Ophelia's Jump Productions
Director's Notes on "And Tell Sad Stories of the Deaths of Queens and other Tales"
"Deaths of Queens" as we call it, is an evening of theatre featuring 6 one acts that explore the eternal conflict between the creative/chaotic and the orderly/pragmatic. A common theme in Tennessee Williams' works, these short pieces are populated by characters who follow their dreams, passions, and internal voices to funny, absurd, poignant, and sometimes tragic extremes. Several of the pieces are self-referential as the artist, Tennessee Williams, wrote to expiate and understand the devils and muses in his own life.
Here's the line up for the evening:
"Mister Paradise" directed by Nicki Heskin-- a young girl discovers a discarded slim book of poetry and tracks down the forgotten poet who wrote it in order to re-introduce him and his work to the world. The poet explains that the current world is not interested in poetry and asks her to wait until he is dead to re-introduce his poems to the world. She finally agrees and they part.
"In Our Profession" (comedy) directed by Nicki Heskin-- a young actress tired of theatre life goes about serially pursuing marriage proposals at whirlwind speed forcing the recipients of her laser-like attentions to call in reinforcements to rebuff her advances.

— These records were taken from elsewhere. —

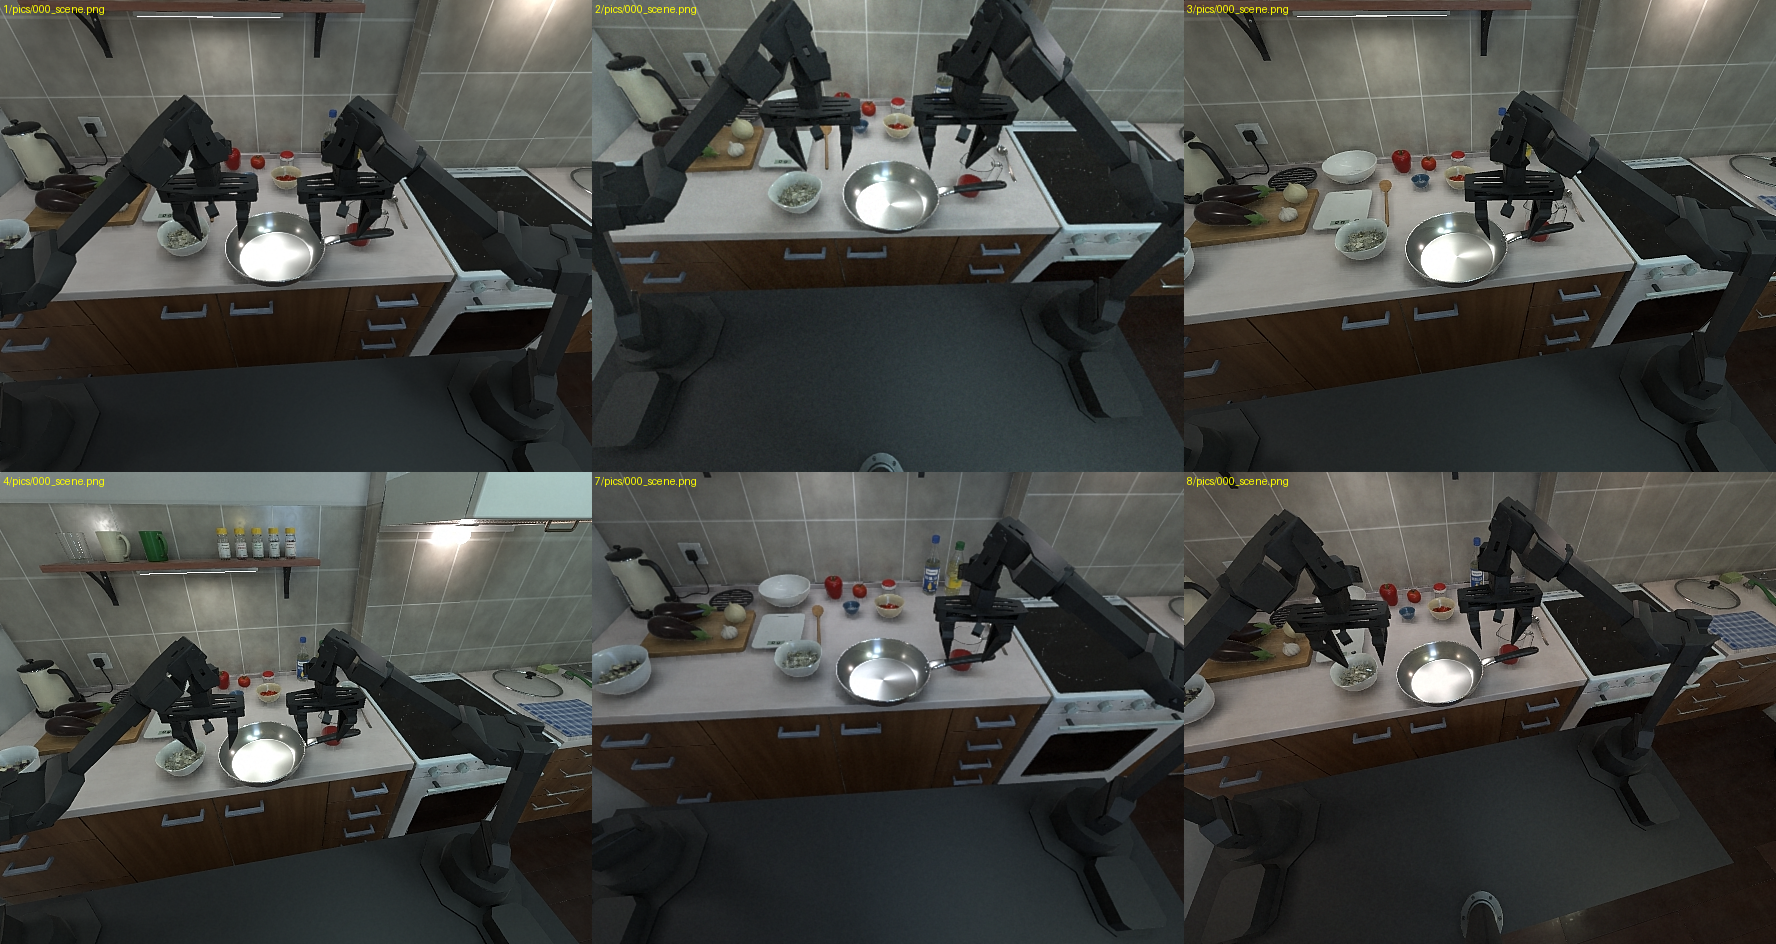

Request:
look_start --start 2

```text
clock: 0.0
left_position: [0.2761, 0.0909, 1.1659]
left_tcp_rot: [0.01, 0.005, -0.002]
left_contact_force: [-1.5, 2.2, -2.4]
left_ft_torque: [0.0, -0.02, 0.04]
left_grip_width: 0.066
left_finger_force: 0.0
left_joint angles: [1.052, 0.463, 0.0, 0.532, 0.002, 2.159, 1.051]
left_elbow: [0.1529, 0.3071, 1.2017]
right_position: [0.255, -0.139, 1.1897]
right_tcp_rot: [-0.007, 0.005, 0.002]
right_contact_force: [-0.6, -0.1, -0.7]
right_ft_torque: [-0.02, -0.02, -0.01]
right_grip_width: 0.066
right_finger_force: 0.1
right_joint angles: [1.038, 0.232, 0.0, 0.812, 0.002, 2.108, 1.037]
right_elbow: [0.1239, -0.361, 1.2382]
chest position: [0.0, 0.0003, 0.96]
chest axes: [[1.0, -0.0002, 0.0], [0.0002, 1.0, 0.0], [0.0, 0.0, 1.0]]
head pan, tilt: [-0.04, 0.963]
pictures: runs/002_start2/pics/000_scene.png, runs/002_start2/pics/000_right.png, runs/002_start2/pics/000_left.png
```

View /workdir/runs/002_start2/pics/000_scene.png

"Pretty Trap" (dramatic comedy) directed by Dexter Rogers-- This one act is the pre-cursor to "The Glass Menagerie". The world is divided into Dreamers and Workhorses and to Amanda's chagrin, her children are both Dreamers. Funny, vivacious and overbearing, Amanda is determined to see her children are taken care of and goes to ridiculous lengths to manufacture opportunities for them. Interestingly, this precursor piece ends on a hopeful note.
"And Tell Sad Stories of the Deaths of Queens" (drama) directed by Beatrice Casagran-- Candy, an aging queen seeks to find love and companionship in a sad attempt to buy the love of a rough, abusive, and homophobic longshoreman. Her fantastical efforts to find love and companionship ignore all the obvious obstacles. Candy's fierce devotion to her fantasies make her at once pathetic and admirable.
"Interior Panic" (drama) directed by Dexter Rogers-- This early version of "A Street Car Named Desire", focuses on Blanche's unrelenting internal voices that lead her to act out in disastrous ways and to alienate all those around her. The mental illness plaguing the aging Southern Belle, is reminiscent of that experienced by Tennessee's sister Rose who was lobotomized for angry outbursts and sexual acting out. Iterations of Rose showed up in Williams's work throughout his life. In Interior Panic, the character who would be become the iconic Stanley Kowolsky lacks the brooding, threatening qualities that would define him in "Streetcar". Blanche's sister is named Grace not Stella. Williams's use of the device of internal voices that only Blanche and the audience can hear, focuses the story on her and her warped reality, making the other characters in this piece mere satellites circling around Blanche who is spinning out of control.
"I Never Get Dressed Until Dark on Sundays" (dramatic comedy) directed by Beatrice Casagran-- This meta-theatrical piece is the seed which later grew into the full length "Vieux Carre". It is a wonderful blend of comedy, tragedy, and metacognitive exercise. In this play within a play, the drunken Playwright grapples with a commercially driven and apathetic Director, an ego-soaked Stage Manager looking to revive an imagined career, and the insecurities of a cast who is worried about not offending the audience. The action shifts between the play being rehearsed and the overarching work in which the Playwright leads the actors and the audience on a journey through the creative process. Through this partially autobiographical piece, Williams opens up the creative mind with all its foibles and idiosyncracies for the audience's inspection.